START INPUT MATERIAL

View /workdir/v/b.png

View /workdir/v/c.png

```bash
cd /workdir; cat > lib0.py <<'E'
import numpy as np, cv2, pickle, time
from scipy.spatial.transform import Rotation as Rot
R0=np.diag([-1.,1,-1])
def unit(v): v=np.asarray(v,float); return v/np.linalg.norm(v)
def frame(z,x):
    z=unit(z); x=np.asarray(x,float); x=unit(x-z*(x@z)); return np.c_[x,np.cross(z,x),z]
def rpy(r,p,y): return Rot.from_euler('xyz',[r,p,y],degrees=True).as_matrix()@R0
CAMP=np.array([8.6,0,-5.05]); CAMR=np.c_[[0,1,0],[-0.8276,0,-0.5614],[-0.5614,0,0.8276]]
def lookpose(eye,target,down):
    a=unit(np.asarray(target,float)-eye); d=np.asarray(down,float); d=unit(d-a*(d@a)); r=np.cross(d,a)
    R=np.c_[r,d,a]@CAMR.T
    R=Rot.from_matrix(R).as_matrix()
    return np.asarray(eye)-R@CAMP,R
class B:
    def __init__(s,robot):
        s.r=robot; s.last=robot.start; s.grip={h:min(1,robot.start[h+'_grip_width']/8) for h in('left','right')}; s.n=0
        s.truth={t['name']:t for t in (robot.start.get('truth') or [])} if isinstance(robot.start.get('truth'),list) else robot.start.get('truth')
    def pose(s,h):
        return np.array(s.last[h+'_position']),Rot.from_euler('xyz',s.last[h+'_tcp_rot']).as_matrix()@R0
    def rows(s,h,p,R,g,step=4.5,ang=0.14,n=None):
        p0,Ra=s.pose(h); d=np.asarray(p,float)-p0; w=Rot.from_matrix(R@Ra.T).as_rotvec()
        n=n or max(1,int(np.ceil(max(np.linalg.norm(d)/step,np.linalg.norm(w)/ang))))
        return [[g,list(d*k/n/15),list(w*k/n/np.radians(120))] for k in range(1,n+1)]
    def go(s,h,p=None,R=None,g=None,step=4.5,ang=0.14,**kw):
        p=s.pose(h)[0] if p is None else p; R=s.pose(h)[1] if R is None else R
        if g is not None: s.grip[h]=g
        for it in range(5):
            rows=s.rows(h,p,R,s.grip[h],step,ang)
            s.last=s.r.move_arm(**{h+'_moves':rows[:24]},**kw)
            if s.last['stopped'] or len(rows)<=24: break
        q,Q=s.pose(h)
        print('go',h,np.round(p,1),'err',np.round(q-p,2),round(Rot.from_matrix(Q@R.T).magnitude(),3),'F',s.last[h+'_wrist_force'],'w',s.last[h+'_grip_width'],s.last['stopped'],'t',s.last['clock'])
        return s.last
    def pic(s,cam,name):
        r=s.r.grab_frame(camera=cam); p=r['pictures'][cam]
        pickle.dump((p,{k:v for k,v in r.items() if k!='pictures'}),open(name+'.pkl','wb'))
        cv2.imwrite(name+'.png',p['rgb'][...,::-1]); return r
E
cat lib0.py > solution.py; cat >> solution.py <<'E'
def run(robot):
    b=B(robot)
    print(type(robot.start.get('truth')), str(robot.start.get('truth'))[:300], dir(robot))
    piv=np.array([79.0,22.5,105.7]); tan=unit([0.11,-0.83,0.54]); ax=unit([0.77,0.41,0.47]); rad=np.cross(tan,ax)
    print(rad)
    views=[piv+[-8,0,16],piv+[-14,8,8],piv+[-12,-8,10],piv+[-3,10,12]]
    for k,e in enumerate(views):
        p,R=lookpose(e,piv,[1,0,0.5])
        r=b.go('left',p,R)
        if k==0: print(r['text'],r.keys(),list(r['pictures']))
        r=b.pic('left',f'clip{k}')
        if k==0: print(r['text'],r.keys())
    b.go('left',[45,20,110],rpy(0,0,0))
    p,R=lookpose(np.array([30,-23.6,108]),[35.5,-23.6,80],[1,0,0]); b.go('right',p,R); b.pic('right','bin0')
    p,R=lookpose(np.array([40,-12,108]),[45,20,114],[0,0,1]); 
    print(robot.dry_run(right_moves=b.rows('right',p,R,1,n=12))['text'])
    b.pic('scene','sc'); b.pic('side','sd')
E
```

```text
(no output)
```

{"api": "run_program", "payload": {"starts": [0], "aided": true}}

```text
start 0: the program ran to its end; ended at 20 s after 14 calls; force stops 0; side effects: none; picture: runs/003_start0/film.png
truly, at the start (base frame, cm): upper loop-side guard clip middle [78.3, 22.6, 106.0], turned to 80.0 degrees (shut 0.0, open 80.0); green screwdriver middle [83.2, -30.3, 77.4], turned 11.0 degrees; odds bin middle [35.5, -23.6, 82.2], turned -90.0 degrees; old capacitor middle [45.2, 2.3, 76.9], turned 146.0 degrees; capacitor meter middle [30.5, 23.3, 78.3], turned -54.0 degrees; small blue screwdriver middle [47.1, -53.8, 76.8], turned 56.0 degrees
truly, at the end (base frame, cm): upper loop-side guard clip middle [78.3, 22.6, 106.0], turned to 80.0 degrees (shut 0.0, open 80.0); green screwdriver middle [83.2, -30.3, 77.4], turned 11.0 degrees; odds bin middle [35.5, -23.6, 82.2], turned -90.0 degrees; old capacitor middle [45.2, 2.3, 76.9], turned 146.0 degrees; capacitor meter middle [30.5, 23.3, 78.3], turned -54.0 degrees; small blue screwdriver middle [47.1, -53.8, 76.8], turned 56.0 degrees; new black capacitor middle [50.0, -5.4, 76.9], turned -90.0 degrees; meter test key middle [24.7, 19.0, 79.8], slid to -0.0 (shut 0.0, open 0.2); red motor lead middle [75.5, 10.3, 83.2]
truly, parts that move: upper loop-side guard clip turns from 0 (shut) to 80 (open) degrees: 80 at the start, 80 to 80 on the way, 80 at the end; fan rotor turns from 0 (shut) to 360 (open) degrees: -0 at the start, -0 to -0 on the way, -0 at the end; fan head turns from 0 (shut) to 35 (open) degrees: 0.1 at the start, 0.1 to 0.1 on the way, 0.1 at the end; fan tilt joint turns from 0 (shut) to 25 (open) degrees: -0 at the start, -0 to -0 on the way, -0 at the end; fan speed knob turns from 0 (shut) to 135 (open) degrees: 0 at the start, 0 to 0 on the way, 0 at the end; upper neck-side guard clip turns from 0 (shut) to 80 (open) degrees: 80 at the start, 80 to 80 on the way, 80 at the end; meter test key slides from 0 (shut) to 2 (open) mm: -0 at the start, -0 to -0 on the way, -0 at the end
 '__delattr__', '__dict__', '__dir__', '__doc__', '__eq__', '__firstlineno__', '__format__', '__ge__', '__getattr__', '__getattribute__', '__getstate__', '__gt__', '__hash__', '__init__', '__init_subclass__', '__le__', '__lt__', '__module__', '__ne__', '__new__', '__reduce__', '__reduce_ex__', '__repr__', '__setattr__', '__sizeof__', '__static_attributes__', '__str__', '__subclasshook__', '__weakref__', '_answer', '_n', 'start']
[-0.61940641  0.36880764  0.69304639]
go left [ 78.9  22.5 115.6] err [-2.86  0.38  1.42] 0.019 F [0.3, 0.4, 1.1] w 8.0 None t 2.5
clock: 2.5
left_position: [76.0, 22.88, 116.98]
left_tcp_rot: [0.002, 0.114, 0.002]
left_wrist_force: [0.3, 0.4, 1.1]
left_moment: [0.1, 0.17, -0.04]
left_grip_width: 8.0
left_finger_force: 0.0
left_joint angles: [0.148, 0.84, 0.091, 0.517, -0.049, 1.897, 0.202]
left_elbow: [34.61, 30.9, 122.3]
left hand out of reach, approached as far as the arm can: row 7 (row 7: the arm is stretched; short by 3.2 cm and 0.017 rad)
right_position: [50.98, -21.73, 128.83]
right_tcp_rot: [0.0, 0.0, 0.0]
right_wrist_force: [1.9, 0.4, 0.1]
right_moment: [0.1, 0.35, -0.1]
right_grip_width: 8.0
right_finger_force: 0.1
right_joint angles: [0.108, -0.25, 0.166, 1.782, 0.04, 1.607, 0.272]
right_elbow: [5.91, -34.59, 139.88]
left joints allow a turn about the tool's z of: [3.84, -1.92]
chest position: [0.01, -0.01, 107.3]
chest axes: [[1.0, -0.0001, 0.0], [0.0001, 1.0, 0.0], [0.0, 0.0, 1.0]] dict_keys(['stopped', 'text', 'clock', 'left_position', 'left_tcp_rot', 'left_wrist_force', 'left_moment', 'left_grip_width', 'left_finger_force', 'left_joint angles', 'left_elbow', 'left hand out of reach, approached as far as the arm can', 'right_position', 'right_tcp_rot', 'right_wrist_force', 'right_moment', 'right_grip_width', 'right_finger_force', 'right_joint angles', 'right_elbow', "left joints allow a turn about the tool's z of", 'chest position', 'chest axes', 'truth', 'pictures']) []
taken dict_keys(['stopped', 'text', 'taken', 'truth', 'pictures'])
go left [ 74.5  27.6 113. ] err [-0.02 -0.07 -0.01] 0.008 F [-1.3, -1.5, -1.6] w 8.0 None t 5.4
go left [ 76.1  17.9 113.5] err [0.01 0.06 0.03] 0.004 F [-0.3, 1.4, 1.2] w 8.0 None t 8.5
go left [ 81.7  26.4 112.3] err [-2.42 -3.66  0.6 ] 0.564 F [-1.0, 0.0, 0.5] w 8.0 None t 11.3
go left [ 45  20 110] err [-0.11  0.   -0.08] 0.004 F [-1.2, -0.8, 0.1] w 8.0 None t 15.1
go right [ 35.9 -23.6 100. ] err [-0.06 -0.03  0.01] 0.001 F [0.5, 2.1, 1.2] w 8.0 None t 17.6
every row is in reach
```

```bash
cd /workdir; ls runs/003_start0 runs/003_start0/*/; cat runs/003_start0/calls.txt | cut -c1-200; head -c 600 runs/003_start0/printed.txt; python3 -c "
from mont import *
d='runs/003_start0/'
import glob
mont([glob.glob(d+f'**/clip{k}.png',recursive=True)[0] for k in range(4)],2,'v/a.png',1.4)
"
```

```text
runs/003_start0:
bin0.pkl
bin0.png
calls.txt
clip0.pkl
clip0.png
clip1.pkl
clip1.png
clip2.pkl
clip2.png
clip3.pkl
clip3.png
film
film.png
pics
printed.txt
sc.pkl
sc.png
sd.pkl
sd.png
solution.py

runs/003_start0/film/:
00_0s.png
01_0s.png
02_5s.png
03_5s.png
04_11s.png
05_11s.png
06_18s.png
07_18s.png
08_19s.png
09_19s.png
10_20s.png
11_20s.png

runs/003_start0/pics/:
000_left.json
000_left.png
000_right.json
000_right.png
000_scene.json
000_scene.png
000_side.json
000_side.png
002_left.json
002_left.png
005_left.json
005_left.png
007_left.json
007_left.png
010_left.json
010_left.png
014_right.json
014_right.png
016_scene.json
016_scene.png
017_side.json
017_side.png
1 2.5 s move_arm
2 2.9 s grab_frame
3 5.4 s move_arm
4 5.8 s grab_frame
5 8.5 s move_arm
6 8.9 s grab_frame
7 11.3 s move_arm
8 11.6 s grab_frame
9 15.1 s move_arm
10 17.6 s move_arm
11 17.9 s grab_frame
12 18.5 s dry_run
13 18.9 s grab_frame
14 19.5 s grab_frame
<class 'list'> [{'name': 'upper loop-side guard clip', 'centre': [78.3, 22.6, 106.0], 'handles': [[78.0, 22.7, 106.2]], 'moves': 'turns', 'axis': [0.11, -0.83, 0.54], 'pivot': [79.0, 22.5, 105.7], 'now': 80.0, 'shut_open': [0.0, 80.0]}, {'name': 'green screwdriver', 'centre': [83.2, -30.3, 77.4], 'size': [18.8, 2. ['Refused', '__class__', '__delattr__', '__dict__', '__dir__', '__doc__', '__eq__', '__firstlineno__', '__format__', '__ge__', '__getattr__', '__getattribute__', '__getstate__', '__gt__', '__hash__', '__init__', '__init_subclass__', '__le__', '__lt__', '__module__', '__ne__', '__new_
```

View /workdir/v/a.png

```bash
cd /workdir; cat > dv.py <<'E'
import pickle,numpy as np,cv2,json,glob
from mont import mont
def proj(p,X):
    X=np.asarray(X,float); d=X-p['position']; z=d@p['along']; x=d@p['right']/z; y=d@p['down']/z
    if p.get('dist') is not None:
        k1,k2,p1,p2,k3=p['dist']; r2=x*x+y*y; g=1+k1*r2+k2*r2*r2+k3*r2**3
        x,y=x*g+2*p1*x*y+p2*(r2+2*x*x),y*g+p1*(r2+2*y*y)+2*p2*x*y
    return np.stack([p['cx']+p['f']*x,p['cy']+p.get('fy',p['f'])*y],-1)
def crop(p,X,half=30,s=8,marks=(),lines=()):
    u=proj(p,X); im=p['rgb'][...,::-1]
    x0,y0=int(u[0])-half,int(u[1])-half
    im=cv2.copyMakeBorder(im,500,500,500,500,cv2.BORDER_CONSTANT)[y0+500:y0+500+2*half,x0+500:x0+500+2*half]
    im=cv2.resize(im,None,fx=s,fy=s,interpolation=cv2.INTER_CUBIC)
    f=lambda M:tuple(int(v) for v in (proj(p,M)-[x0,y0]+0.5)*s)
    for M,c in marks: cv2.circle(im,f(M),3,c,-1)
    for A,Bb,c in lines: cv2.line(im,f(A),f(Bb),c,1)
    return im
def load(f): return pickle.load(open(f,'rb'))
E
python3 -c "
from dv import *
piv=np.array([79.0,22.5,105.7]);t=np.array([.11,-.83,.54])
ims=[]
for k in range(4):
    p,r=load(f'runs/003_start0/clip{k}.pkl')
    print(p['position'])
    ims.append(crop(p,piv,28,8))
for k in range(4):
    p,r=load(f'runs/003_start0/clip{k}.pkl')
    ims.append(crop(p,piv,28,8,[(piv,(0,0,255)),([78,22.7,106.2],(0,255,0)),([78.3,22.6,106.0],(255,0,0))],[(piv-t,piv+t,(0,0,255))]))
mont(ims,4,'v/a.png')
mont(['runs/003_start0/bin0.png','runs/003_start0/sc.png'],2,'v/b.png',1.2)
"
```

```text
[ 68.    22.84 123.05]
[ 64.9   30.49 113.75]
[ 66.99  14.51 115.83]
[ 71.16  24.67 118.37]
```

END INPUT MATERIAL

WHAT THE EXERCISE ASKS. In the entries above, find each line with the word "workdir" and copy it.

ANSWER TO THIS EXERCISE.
View /workdir/v/b.png
View /workdir/v/c.png
cd /workdir; cat > lib0.py <<'E'
cd /workdir; ls runs/003_start0 runs/003_start0/*/; cat runs/003_start0/calls.txt | cut -c1-200; head -c 600 runs/003_start0/printed.txt; python3 -c "
View /workdir/v/a.png
cd /workdir; cat > dv.py <<'E'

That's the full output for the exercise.